Ланч состоял из жидкого супа, который разливали по тарелкам. На ужин в половине пятого давали тот же суп с добавлением лепешки чапати. Суп варили из кожуры каких-нибудь овощей — свеклы, моркови, тыквы, турнепса и прочих. Использовались также вырезанные из картофеля глазки, шелушащаяся луковая чешуя и кабачковые попки. Все эти грязные очистки уныло плавали в тарелках, наполненных водой. Самих овощей мы в глаза не видели — они доставались охранникам и надзирателям. Большой бак, который выкатывали во двор перед едой, содержал сто пятьдесят порций, в то время как заключенных в камере было сто восемьдесят. Чтобы устранить эту несправедливость, надзиратели заливали в бак два ведра холодной воды. Этот ритуал повторялся при каждом приеме пищи после пересчета всех присутствующих и сопровождался издевательским хохотом надзирателей.

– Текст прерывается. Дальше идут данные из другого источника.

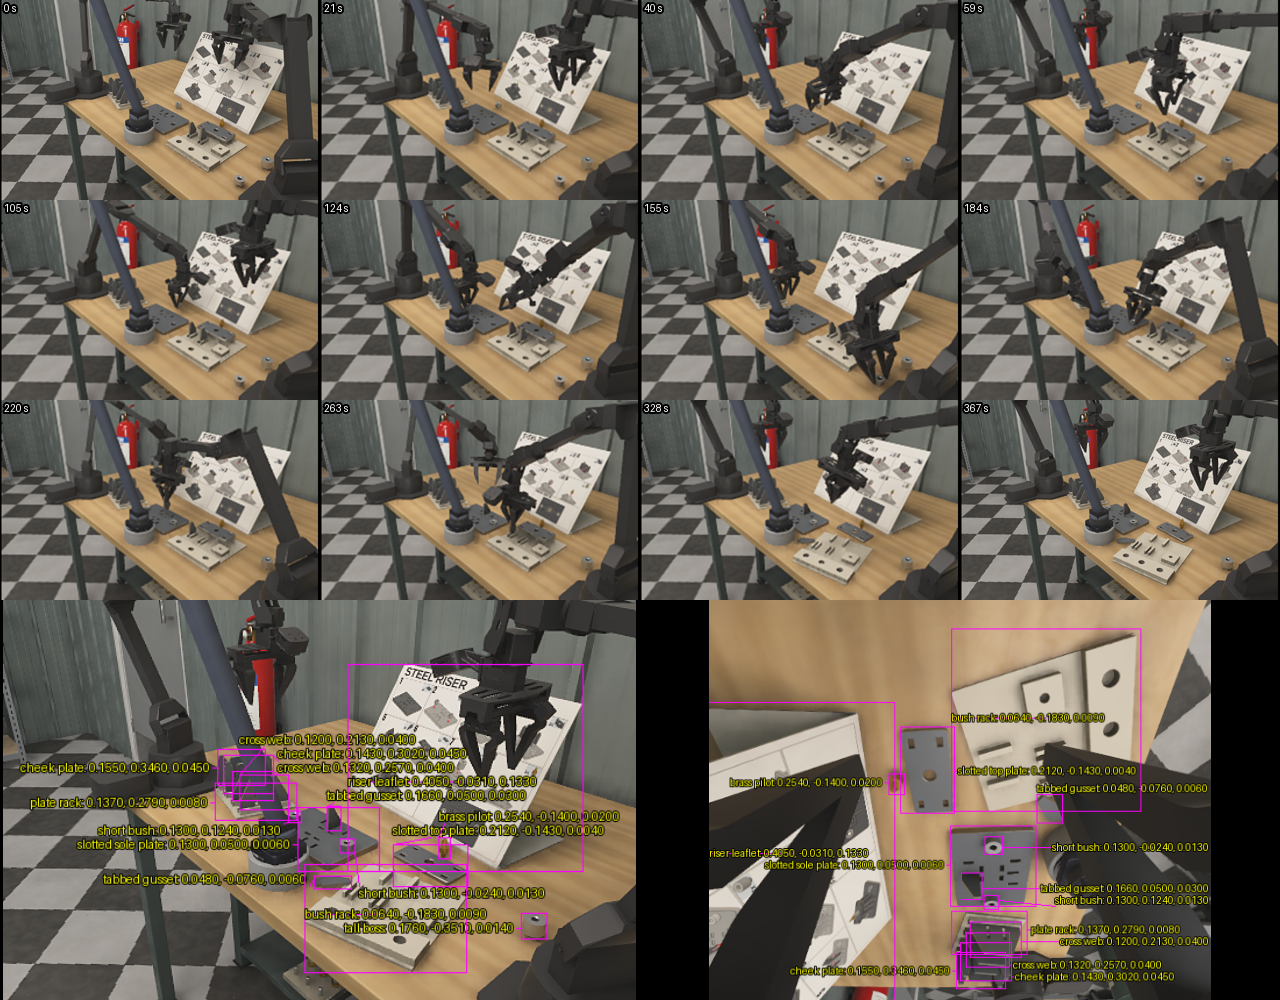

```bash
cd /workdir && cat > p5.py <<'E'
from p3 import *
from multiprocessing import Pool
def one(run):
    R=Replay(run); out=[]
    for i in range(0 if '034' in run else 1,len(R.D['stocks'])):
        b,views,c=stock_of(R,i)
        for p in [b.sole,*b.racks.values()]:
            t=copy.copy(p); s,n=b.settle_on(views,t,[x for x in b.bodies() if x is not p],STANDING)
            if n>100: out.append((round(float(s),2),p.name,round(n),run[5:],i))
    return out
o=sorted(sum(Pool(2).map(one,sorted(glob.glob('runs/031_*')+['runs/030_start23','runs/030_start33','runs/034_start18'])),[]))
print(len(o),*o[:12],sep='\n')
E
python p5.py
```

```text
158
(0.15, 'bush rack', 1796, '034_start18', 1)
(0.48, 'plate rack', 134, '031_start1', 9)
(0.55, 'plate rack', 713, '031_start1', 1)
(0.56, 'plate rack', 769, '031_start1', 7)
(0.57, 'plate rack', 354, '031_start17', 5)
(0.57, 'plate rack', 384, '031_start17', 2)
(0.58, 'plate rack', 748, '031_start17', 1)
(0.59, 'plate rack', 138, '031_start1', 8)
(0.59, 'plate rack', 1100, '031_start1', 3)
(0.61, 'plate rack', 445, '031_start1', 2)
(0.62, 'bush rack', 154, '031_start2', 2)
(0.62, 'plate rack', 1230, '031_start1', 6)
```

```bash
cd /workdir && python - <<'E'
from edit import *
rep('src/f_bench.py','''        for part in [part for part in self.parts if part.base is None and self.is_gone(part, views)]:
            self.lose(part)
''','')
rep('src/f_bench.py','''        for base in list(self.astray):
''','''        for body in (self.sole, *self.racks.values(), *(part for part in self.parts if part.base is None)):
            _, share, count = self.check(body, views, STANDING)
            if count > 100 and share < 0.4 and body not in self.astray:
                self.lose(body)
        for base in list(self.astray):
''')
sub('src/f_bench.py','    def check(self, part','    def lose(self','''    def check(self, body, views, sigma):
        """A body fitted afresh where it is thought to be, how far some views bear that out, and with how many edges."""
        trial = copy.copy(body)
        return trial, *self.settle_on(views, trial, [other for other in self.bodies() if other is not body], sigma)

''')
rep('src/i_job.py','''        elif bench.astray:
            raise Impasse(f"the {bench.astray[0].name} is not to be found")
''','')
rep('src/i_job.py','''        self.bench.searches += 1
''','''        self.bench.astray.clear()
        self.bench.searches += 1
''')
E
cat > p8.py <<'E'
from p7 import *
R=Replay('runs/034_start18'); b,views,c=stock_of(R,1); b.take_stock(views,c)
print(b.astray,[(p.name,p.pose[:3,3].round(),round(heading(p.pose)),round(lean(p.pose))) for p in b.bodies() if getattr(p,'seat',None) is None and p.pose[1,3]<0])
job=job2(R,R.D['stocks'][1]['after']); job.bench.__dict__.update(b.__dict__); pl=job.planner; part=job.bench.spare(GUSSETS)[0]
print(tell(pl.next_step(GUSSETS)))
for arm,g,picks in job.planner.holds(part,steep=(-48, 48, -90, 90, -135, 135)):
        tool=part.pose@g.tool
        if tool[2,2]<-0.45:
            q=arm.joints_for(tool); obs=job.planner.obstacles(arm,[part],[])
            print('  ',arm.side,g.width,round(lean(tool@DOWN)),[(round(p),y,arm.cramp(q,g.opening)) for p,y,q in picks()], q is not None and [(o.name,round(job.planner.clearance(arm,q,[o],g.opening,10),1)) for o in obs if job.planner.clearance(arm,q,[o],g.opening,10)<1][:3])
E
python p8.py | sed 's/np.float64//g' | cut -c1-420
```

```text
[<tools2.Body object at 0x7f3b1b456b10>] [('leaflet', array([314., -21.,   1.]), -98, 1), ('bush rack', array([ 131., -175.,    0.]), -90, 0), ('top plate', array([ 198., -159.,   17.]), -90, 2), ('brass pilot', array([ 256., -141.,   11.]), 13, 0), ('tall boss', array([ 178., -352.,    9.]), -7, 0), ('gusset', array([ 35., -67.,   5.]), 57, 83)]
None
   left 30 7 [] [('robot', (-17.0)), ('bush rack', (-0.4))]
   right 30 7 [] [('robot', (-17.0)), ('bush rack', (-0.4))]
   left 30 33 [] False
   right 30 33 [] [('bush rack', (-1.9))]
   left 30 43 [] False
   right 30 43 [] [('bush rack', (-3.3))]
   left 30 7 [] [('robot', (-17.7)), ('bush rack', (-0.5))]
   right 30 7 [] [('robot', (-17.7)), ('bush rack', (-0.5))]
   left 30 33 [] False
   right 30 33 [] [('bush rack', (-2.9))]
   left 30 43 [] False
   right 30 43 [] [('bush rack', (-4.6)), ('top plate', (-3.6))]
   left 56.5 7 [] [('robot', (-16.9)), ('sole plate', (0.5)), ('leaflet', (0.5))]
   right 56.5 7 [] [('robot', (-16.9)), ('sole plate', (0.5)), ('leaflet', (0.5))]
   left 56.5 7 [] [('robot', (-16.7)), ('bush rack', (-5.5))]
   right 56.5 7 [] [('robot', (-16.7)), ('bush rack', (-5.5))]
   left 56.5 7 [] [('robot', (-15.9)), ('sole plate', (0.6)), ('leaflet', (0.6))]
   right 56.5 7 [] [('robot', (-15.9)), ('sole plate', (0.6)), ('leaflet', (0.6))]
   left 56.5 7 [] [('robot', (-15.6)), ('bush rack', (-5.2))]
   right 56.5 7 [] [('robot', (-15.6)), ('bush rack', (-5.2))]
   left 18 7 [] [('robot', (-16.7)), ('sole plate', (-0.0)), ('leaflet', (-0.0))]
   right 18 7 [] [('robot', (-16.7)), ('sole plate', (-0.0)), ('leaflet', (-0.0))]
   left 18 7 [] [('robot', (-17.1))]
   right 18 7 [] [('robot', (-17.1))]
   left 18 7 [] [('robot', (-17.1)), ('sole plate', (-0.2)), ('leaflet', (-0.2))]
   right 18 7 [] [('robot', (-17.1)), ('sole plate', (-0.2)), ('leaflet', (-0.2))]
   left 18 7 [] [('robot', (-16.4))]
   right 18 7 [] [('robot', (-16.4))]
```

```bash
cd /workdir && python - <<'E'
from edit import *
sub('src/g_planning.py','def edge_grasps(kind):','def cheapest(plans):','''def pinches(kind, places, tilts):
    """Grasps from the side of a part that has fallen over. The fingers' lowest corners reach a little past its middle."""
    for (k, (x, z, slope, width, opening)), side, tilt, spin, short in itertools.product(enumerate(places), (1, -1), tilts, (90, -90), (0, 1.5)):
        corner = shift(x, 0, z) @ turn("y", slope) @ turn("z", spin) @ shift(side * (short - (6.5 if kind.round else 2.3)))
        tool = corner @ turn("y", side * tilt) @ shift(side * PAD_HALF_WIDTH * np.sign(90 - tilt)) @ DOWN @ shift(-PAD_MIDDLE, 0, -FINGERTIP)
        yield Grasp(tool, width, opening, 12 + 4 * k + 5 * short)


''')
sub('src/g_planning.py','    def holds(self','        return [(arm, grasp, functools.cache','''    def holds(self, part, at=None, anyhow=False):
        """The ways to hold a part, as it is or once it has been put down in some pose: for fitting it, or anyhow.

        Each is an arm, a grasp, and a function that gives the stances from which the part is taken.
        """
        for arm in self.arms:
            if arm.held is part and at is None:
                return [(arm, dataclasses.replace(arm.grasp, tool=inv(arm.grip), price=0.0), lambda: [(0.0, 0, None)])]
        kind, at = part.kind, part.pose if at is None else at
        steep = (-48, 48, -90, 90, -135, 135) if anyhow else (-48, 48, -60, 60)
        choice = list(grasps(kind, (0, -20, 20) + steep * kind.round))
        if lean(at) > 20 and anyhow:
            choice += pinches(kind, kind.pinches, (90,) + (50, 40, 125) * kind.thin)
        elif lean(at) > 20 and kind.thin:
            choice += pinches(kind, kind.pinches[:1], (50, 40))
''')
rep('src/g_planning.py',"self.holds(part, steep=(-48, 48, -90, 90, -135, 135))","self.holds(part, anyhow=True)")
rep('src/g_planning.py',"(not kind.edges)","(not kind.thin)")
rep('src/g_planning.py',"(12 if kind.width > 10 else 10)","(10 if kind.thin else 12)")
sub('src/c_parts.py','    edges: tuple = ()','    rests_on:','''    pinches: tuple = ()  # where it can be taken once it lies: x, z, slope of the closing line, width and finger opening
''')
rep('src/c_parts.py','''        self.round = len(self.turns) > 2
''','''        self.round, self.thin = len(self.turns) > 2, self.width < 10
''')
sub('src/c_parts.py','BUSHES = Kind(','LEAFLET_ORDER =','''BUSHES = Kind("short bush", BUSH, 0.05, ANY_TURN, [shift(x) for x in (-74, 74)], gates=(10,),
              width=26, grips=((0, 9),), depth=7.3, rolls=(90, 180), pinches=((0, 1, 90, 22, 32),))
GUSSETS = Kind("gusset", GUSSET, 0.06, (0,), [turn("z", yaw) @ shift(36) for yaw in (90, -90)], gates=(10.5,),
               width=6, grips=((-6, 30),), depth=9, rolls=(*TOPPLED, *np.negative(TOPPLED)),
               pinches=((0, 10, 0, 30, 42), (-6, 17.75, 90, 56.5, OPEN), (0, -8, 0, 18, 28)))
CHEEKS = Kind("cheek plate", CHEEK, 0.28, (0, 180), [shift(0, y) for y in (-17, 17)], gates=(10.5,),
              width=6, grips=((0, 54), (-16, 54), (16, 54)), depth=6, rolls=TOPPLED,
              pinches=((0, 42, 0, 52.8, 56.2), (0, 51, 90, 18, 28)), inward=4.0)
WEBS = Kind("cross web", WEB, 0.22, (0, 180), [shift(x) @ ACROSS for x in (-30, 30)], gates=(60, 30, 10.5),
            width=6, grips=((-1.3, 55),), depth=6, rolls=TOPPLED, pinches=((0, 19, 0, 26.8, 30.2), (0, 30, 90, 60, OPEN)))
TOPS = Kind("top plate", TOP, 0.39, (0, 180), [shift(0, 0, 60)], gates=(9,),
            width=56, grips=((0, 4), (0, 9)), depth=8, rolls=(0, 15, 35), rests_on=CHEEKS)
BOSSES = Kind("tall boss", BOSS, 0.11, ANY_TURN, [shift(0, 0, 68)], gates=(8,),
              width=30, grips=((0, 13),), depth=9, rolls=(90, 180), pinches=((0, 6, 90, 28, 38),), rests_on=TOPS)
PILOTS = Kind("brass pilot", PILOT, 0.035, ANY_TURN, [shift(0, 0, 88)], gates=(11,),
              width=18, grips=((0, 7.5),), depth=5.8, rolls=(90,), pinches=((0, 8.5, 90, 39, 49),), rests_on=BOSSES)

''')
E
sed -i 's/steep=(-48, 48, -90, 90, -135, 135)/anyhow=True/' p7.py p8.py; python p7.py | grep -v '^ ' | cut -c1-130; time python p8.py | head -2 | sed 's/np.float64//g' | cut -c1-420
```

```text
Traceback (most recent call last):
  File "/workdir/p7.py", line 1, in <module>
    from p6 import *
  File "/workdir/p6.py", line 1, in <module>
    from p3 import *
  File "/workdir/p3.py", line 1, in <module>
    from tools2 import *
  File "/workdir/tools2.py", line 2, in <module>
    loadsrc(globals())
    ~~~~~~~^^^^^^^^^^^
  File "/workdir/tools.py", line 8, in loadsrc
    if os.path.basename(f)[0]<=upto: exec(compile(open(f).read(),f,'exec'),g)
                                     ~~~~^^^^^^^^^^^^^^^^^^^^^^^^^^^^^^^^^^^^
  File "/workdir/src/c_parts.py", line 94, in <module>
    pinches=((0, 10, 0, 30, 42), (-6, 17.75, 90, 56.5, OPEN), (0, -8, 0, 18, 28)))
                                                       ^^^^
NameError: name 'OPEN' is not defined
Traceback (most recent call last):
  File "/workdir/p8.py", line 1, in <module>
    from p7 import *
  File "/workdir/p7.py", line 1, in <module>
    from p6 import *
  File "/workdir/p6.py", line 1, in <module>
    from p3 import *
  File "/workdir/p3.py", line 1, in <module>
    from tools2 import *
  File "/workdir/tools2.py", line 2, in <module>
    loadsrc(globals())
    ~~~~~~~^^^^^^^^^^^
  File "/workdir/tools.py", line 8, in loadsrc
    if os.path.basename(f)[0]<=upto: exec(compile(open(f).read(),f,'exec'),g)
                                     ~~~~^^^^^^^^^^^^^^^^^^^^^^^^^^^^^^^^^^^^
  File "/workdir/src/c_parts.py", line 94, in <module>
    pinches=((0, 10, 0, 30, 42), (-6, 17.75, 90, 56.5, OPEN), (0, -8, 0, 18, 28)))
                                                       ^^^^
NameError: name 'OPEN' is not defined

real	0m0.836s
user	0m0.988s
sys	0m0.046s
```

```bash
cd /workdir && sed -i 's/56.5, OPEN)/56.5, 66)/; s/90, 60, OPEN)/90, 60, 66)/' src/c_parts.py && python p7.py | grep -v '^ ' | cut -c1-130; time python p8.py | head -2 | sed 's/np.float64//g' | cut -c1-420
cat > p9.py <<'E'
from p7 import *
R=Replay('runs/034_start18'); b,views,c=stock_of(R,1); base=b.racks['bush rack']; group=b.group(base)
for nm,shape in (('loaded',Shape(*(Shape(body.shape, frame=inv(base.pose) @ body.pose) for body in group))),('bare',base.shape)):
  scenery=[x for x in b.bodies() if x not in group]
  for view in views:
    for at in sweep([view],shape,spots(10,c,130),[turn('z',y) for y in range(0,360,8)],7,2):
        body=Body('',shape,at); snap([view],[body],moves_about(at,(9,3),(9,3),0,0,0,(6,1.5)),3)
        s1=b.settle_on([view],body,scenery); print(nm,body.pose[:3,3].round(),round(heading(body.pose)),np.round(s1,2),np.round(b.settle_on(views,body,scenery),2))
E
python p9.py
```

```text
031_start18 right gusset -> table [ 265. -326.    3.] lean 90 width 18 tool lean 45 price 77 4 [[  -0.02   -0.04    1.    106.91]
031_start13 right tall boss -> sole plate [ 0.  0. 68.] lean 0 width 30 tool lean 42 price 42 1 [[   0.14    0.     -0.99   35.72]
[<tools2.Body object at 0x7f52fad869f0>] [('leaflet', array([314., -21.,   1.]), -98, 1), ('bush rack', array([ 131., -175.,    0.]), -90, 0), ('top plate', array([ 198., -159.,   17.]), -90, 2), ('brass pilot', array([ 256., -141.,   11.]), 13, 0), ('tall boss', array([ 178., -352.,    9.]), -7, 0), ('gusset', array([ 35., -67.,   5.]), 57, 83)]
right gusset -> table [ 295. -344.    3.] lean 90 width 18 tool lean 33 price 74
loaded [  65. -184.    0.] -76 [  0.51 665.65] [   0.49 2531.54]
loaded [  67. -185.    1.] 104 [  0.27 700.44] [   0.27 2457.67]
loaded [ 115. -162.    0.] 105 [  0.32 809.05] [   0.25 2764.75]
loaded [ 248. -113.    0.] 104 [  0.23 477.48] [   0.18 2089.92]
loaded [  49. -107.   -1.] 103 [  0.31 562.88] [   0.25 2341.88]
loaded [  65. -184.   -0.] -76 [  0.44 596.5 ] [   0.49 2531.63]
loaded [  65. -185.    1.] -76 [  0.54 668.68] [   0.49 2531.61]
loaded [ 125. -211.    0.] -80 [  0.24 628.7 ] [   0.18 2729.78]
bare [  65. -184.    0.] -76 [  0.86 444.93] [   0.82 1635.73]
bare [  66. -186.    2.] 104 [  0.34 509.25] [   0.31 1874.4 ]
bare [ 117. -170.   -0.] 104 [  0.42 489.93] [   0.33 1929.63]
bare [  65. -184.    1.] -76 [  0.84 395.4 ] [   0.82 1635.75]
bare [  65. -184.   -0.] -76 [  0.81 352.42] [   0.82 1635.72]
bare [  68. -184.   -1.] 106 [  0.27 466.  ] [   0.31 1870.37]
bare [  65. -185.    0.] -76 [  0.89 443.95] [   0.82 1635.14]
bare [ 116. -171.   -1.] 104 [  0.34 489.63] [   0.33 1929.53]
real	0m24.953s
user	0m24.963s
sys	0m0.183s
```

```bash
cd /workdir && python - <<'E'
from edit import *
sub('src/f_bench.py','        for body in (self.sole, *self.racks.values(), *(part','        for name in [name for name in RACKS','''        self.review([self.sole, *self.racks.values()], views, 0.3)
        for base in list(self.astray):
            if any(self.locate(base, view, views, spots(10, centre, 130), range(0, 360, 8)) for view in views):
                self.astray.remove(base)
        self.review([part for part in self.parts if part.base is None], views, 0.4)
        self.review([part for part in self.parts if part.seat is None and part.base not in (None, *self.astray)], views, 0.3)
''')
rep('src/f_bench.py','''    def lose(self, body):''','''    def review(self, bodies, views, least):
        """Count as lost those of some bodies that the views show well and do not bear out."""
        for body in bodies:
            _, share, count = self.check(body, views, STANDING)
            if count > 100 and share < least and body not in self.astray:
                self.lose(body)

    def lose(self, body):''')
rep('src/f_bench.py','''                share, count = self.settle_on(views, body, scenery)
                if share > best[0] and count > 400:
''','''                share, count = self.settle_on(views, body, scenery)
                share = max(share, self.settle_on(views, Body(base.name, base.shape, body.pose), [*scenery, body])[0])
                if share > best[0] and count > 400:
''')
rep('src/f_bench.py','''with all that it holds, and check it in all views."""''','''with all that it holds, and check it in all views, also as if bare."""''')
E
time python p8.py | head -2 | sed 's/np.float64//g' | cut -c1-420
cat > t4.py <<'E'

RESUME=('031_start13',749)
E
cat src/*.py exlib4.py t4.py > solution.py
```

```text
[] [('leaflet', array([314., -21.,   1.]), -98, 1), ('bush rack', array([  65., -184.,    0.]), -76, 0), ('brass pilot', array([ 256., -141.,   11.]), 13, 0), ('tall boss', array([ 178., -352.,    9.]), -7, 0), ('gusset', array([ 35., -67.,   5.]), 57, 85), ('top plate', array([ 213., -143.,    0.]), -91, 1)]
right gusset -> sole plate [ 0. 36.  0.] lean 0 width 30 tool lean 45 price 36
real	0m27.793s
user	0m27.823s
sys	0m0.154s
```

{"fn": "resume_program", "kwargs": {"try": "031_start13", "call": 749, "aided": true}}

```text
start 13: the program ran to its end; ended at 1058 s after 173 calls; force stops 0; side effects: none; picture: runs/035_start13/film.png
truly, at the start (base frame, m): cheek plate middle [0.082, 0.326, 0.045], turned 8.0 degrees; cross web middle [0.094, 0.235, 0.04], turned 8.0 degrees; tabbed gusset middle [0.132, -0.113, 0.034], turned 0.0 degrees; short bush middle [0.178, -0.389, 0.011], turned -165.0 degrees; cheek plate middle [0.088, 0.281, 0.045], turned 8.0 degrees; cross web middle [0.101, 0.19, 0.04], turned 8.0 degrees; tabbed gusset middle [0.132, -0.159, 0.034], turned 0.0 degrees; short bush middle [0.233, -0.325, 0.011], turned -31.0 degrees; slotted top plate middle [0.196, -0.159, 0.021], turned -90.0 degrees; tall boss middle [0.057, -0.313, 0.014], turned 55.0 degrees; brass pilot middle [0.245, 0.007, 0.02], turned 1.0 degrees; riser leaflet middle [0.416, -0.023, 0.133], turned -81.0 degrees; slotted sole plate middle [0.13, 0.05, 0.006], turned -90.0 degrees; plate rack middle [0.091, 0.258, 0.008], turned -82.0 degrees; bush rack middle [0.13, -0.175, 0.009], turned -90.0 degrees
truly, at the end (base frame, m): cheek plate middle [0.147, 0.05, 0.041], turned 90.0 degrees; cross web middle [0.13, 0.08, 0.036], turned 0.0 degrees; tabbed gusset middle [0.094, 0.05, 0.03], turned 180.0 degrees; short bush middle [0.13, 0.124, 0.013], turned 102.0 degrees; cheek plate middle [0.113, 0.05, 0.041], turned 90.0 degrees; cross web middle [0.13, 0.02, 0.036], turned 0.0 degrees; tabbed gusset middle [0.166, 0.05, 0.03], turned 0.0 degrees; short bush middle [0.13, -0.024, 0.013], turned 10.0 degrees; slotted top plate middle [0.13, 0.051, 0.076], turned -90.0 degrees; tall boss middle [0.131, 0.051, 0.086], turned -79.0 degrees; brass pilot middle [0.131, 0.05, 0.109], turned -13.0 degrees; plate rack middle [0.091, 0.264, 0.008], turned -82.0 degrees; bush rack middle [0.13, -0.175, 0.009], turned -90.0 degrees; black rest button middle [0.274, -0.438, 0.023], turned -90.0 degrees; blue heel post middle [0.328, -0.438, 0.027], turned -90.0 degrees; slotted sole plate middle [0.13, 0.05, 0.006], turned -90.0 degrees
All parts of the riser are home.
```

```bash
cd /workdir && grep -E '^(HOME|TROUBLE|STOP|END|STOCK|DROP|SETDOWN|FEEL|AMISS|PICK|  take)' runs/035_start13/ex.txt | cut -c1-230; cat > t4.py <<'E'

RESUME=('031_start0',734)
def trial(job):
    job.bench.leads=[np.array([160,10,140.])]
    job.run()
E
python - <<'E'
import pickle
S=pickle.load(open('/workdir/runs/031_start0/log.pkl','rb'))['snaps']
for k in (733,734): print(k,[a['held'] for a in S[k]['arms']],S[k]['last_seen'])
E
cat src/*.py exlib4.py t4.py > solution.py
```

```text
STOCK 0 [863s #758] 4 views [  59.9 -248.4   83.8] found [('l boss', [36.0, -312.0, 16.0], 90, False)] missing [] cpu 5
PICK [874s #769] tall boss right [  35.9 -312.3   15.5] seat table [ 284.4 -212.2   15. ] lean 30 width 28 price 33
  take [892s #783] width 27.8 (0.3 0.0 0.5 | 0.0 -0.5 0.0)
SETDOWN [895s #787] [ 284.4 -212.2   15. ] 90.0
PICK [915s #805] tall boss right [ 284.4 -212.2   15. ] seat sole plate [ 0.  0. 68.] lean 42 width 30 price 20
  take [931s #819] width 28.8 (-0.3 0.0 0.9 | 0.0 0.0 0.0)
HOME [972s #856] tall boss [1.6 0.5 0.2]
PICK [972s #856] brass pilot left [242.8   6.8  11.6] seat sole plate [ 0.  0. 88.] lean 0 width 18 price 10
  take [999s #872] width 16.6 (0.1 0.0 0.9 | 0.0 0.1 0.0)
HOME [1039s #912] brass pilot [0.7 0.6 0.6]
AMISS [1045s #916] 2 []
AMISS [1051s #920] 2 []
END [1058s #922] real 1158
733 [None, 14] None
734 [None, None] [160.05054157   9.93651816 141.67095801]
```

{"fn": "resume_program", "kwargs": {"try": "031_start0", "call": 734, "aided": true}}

В шесть часов охранники пересчитывали нас еще раз и запирали в камере. В течение двух часов нам разрешалось беседовать и курить чаррас, который можно было купить у надзирателей. Все заключенные тюрьмы на Артур-роуд получали ежемесячно по пять отрывных талонов на дополнительный паек. Те, у кого были деньги, могли купить их в большем количестве. У некоторых скапливались целые рулоны с несколькими сотнями талонов. На них можно было приобрести горячую пищу и чай, хлеб, сахар, варенье, мыло, принадлежности для бритья и сигареты или нанять заключенного, который в обмен на талоны был готов постирать твою одежду или оказать какие-либо иные услуги. Талоны служили также валютой на местном черном рынке. За шесть штук можно было достать голи, шарик чарраса; за пятьдесят тебе могли ввести дозу пенициллина, а за шестьдесят даже героин. Однако с этим наркотиком надзиратели вели непримиримую войну, потому что, накачавшись героина, человек терял страх, а надзиратели, соответственно, свою власть над ним. Большинство заключенных, разумно опасаясь практически безграничного могущества надзирателей, удовлетворялись полулегальным чаррасом, и в камере зачастую плавал запах гашиша.